We have positioned our asset base to focus on value creation for our shareholders, and decisions on how best to manage the business are made with both a short term and long term strategic outlook in mind. PetroBakken has built a strong portfolio of assets with a multi-year inventory of light oil drilling locations from which we can generate accretive, long term, growth. This portfolio includes over 440,000 net acres with over 1,400 net drilling locations in the well established Bakken and Cardium light oil resource plays; more than 480,000 net undeveloped acres and 300 light oil net drilling locations for conventional opportunities in southeast Saskatchewan; over 120,000 net undeveloped acres on new potential light oil resource plays (many that have seen significant attention by the industry in recent land sales); and a material land position in northeast British Columbia for future natural gas opportunities. With this asset base, and based on our current activity plans, we intend to deliver year-end 2011 production of 46,000 to 49,000 boepd. At the mid-point of this range, and based on US$85 WTI per barrel, we would expect to generate annualized cash flow of approximately $850 million. With expected continued growth in production in 2012, we would anticipate funds flow from operations (based on a similar WTI price) to grow further to equal or exceed our total capital expenditures and dividend payments.

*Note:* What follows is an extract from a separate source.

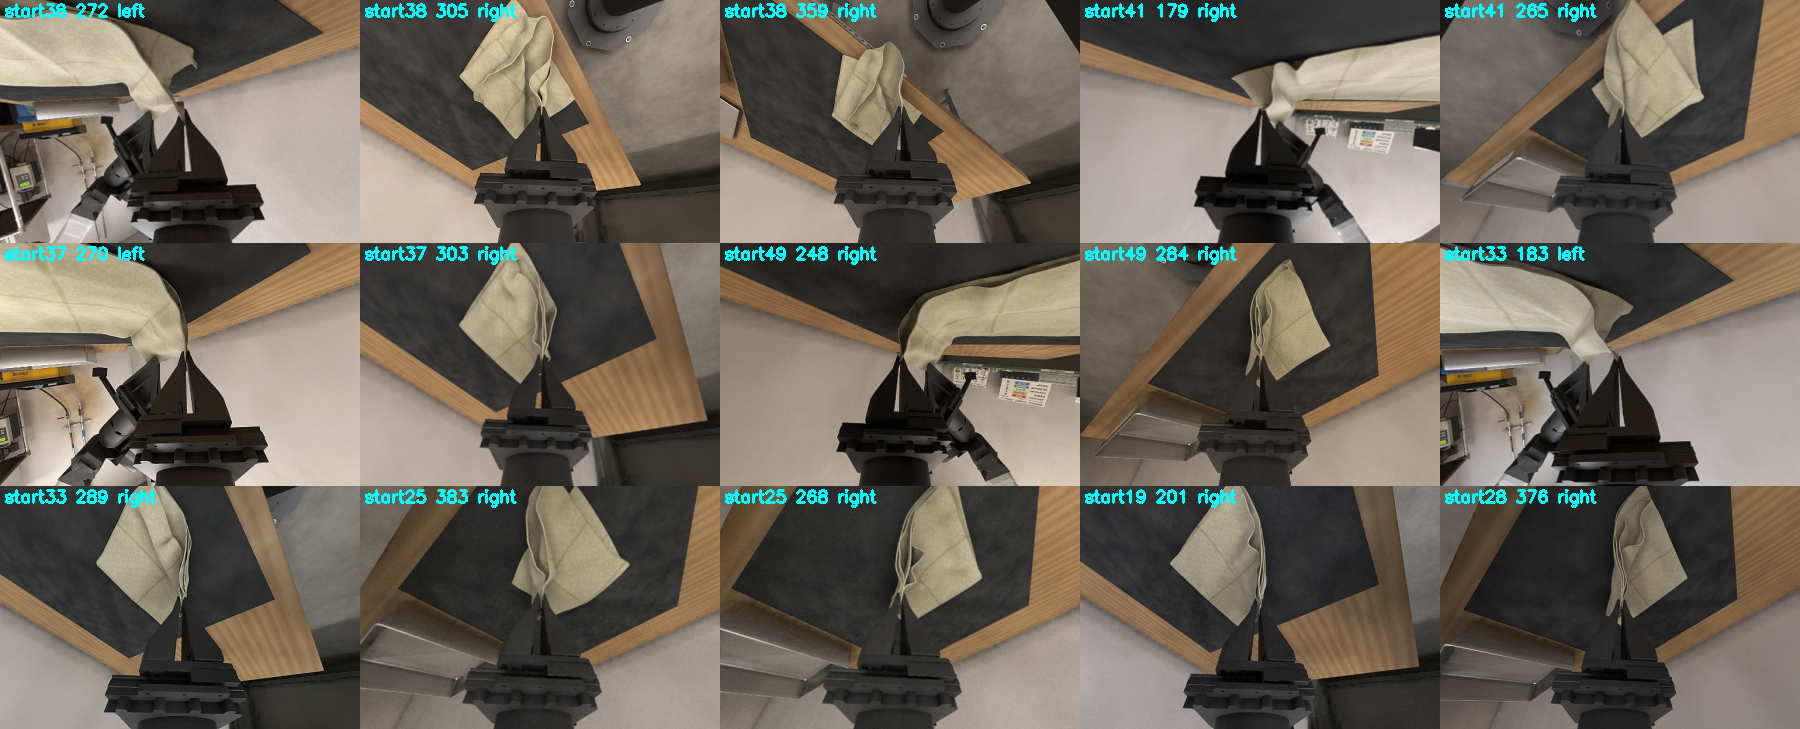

However, if conditions change, we will not hesitate to evaluate the other alternatives available to us, including altering our dividend and/or capital spending levels.

Current economic conditions and market rumours have caused shareholder focus to be turned away from the high quality, light oil assets that underpin the Company, to the perceived strength of our balance sheet in light of the convertible debenture put date (that is 16 months away) and our current capital and dividend plans. We are aware of the concern over our debt position and, as outlined above, we have several options at our disposal which we are actively assessing to effectively manage this situation in varying commodity price environments while continuing to pursue our strategies for long term, accretive, growth.

Some notes that went through my head:

1. The company’s current market capitalization is CAD$1.26 billion; the amount of the convertible note is US$750M. At present prices a share conversion would result in a 38% dilution of shareholder interest in the company. In addition, the additional amount of shares would virtually guarantee a dividend decrease (the convertible note’s coupon is 3.125%).

2. How much in capital expenditures does it take to sustain a production level at 43,000 boepd, or even to expand it to 46,000-49,000 boepd? If the company decided to pare back capital expenditures, how fast would production decrease? The large problem with the wells the company is producing is that the majority of oil obtained comes from the first year – production tapers off rapidly from the initial production.

3. Is WTIC at US$85 a valid assumption? Obviously this is something the company can’t control but is an obvious factor in the market price. At 47,500 boepd, WTIC at US$85 for CAD$850M operating cash flow will drop significantly as WTIC goes lower (more than a CAD$10M decrease to a US$1 drop in WTIC!). The operating cash flow is ultimately an incomplete figure since it goes back to question #2 where you have to ask yourself how much in capital expenditures will it take to actually keep production at that level. However, they do have 8000 boepd (roughly 17% of expected production) hedged with an average floor of US$76.09 WTIC in the year 2012. This still will not protect them from more significant decreases in oil prices.

I still believe Petrobakken equity is trading above fair value. They will be going through a painful de-leveraging as they figure out how to cough up US$750 million in 16 months.